Reading Financial Reports for Dummies by Lita Epstein

Reading Financial Reports for Dummies by Lita Epstein

Author:Lita Epstein [Epstein, Lita]
Language: eng
Format: epub
ISBN: 9781118761939
Amazon: 1118761936
Publisher: For Dummies
Published: 2013-12-31T05:00:00+00:00


The key question to ask is whether a company’s current ratio shows that it’s able to cover short-term obligations. Generally, the rule of thumb is that any current ratio between 1.2 and 2.0 is sufficient for a business to operate. Keep in mind that the ratio varies among industries.

A current ratio below 1 is a strong danger sign that the company is headed for trouble. A ratio below 1 means the company is operating with negative working capital; in other words, its current debt obligations exceed the amount of money it has available to pay those debts.

A company also can have a current ratio that’s too high. Any ratio over 2

means the firm isn’t investing its assets well. The company can probably put some of those short-term assets to better use by investing them in growth opportunities.

However, many lenders and analysts believe that the current ratio isn’t a good enough test of a company’s debt-paying ability because it includes some assets that aren’t easy to turn into cash, such as inventory. A company must sell the inventory and collect the money before it has cash to work with, and doing so can take a lot more time than using cash that’s already on hand, or just collecting money due for accounts receivable, which represent customer accounts for items already purchased.

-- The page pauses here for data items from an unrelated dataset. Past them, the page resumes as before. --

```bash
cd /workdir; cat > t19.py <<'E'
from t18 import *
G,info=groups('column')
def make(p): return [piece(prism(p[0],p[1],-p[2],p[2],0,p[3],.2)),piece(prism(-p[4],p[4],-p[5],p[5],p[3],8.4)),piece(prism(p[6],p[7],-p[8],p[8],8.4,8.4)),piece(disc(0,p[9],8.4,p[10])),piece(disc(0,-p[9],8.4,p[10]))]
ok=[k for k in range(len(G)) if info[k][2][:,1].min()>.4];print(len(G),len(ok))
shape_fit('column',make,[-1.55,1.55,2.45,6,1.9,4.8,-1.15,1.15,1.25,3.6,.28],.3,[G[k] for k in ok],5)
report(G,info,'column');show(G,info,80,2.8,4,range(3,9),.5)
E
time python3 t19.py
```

Determining the Quick Ratio

Stricter than the current ratio is a test called the quick ratio or acid test ratio, which measures a company’s ability to pay its bills without taking inventory into consideration. The calculation includes only cash on hand or cash already due from accounts receivable. Unlike the current ratio, the quick ratio doesn’t include money anticipated from the sale of inventory and the collection of money from those sales. To calculate this ratio, you use a two-step process: First, find the assets that a company can quickly turn into cash; then divide those quick assets by the current liabilities.